Twenty five years have passed away since the massacre on the June Fourth 1989 in Beijing. The history provides inspiration for many stories. However, the dictatorial suppression by the Chinese authorities is still alive. The Chinese writer Ma Jian’s novel Beijing Coma (2009) is an epic novel focusing on the June Fourth Tragedy. Today it draws more attention to its meanings in both history and reality and its literary values. In my opinion, it is a novel with philosophical implications.

A Book about the Metamorphosis in China

The narrator and hero is Dai Wei, a student activist, one of the organizers of the 1989 protests for freedom. He spends ten years in a coma after he was shot in the head during the government crackdown in Tiananmen Square. It is an irony that after ten years in a coma, Dai Wei awakes and finds that the darkest page of Chinese history has disappeared completely from the national memory, but he remains live with vivid and articulate memories of the events and still seeks love in his recollection of past times.

In his essay “Circling the Square”(The New York Times, July 13, 2008), Jess Row tries to explain the meaning of the novel’s original title “Rou Tu”: “The Chinese character ‘rou,’ meaning ‘flesh’ or ‘meat,’ is a three-sided figure with two sets of diagonal slashes inside, meant to resemble a flayed carcass. It’s an instantly memorable, if unpalatable, image, and the same is true of the Chinese title of Ma Jian’s new novel. ‘Rou Tu’ (‘tu’means ‘earth’ or ‘land’) translates, awkwardly, as ‘Meat Earth’ or perhaps ‘Land of Flesh.’”

In my opinion, here the character ‘rou’means ‘body’ from the dualist conceptions of ‘rou’ (body) and ‘ling’ (mind).

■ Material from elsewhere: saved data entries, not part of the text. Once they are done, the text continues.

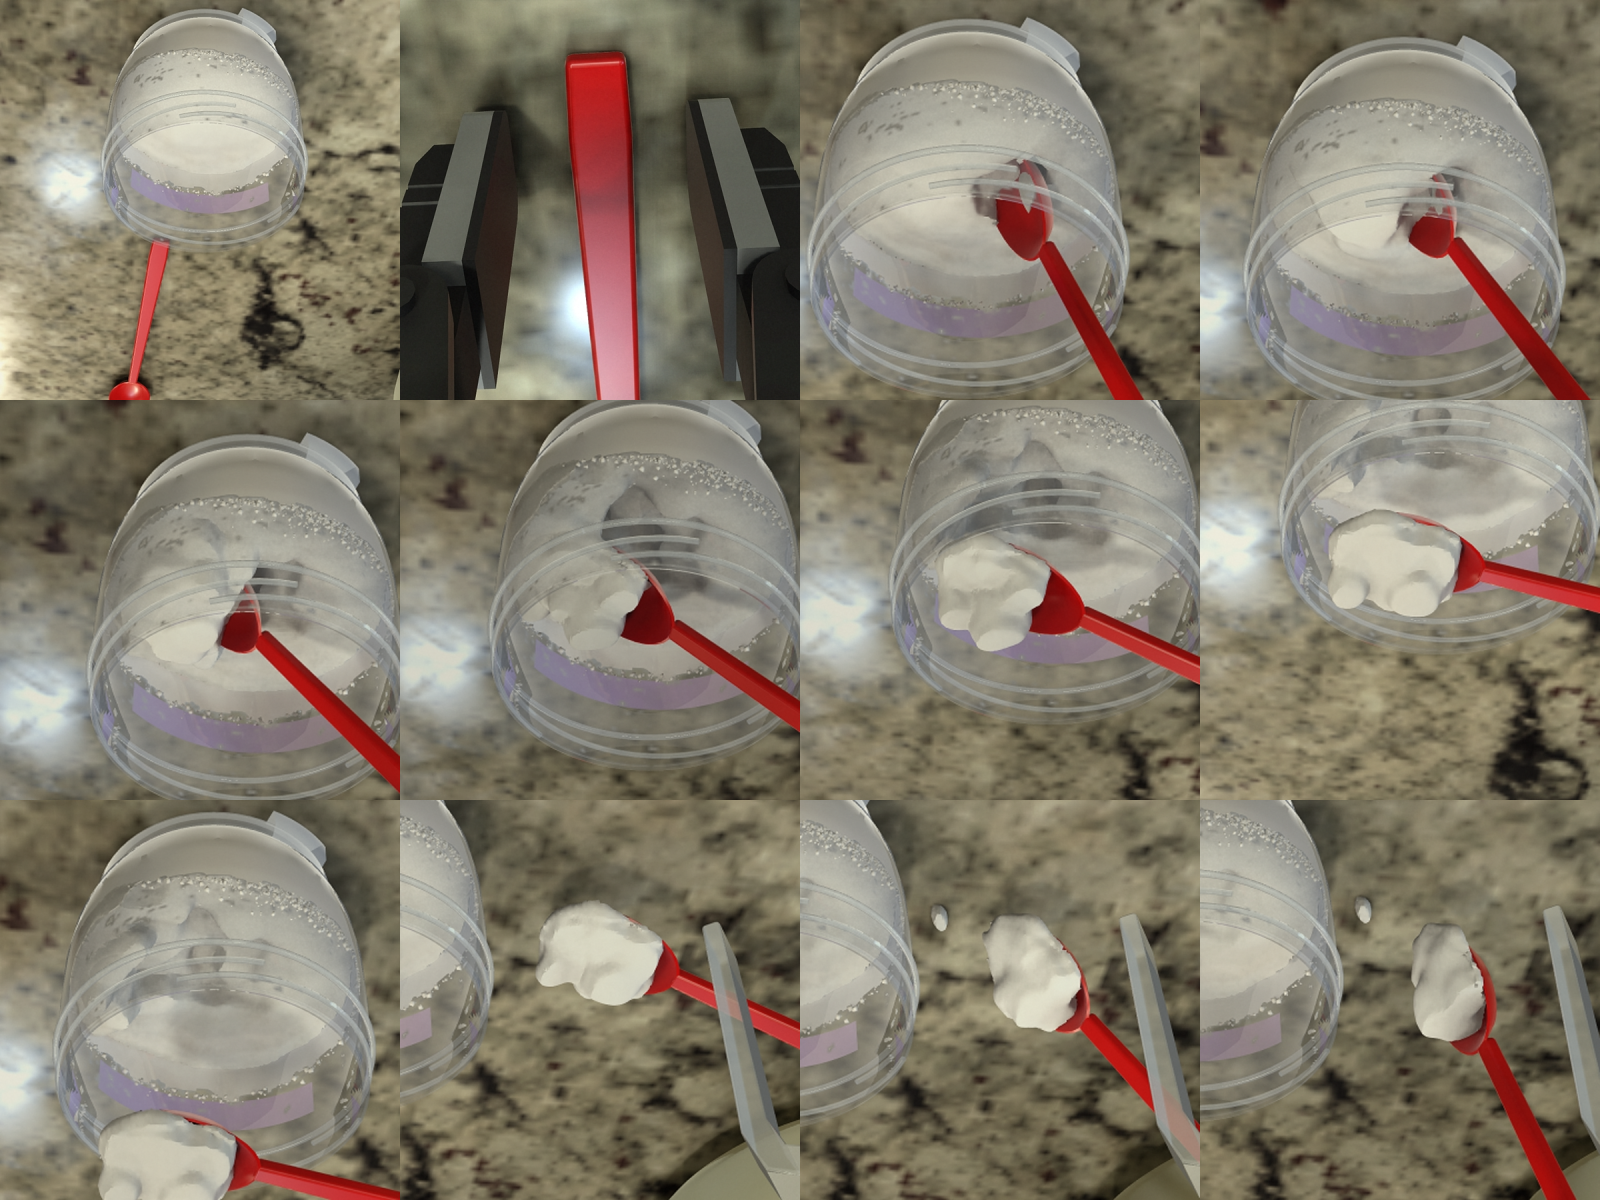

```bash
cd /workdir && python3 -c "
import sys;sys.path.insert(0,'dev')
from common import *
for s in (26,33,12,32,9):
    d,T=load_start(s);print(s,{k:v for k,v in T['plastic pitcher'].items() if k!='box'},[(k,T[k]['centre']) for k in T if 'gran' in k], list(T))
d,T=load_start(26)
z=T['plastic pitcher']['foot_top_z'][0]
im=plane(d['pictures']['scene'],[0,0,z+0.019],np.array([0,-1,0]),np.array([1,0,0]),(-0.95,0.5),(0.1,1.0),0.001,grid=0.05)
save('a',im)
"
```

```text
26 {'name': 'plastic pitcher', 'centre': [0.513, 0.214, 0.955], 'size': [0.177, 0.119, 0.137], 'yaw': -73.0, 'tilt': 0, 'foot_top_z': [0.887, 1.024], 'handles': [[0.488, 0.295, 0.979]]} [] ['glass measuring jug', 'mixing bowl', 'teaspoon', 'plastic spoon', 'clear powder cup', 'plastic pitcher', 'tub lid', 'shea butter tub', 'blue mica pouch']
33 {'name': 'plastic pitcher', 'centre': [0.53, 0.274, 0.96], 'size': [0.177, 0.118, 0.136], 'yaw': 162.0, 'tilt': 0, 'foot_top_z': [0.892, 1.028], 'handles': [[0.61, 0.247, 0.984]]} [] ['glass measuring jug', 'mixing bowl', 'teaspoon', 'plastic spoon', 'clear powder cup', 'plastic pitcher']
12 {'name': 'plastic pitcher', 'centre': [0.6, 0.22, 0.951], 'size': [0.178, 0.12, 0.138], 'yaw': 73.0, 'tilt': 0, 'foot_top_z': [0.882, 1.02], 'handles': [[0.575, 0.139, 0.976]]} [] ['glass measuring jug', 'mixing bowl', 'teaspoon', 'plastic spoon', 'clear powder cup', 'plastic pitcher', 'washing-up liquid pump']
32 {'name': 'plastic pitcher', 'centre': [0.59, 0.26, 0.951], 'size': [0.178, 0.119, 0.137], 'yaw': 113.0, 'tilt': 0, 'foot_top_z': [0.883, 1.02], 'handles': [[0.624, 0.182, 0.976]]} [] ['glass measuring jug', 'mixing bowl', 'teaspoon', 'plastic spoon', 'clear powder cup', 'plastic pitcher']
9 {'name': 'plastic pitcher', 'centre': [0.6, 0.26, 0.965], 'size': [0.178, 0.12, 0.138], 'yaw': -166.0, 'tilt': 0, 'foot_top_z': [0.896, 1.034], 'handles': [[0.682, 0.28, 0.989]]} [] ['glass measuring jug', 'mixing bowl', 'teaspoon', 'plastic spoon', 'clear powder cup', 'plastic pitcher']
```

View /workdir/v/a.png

In different meditation traditions, body-mind is a compound of body and mind, and the mind–body problem in philosophy can be viewed as a paradox. The original title “Rou Tu” should be translated “The Earth of the Human Body”.

First I look this novel as a new Metamorphosis because the Metamorphosis (perhaps by Franz Kafka) is among Dai Wei’s favorite-books. The author does not mention it is Ovid’s or Franz Kafka’s, but he mentions more than one time Kafka and his “Castle”. Dai Wei feels that Kafka gives him a lesson on how to see the true face of himself and the society, inspiring him to understand that the distortion of human nature is due to this system.

Shanhaijing (i.e, The Legends of Mountains and Seas), a Chinese classic text and a compilation of early geography and myth, is the most attractive book for Dai Wei. In the book, whose shadow falls heavily over large sections of the novel, Dai Wei finds so many transformations: from human beings to different animals. He has many dreams about transformations, dreaming of himself becoming a fish or a frog imprisoned in the prison of its own body.

In my eyes, Shanhaijing is oriental Ovidian Metamorphoses, which include both active and passive transformations. The legend of Jingwei filling up the sea in the book is a story dealing with positive transformation. A girl unfortunately drowned in the sea. After her death she transformed into a bird named Jingwei in order to exact revenge upon the sea by bringing small twigs from the mountains in an effort to fill it up. Jingwei mentioned in Beijing Coma can be regarded as a symbol for the victims of the June Fourth Massacre and an everlasting tragic thirst. The story of a monster having been changed into a stone in Shanhaijing mentioned in Beijing Coma can be regarded as a passive transformation.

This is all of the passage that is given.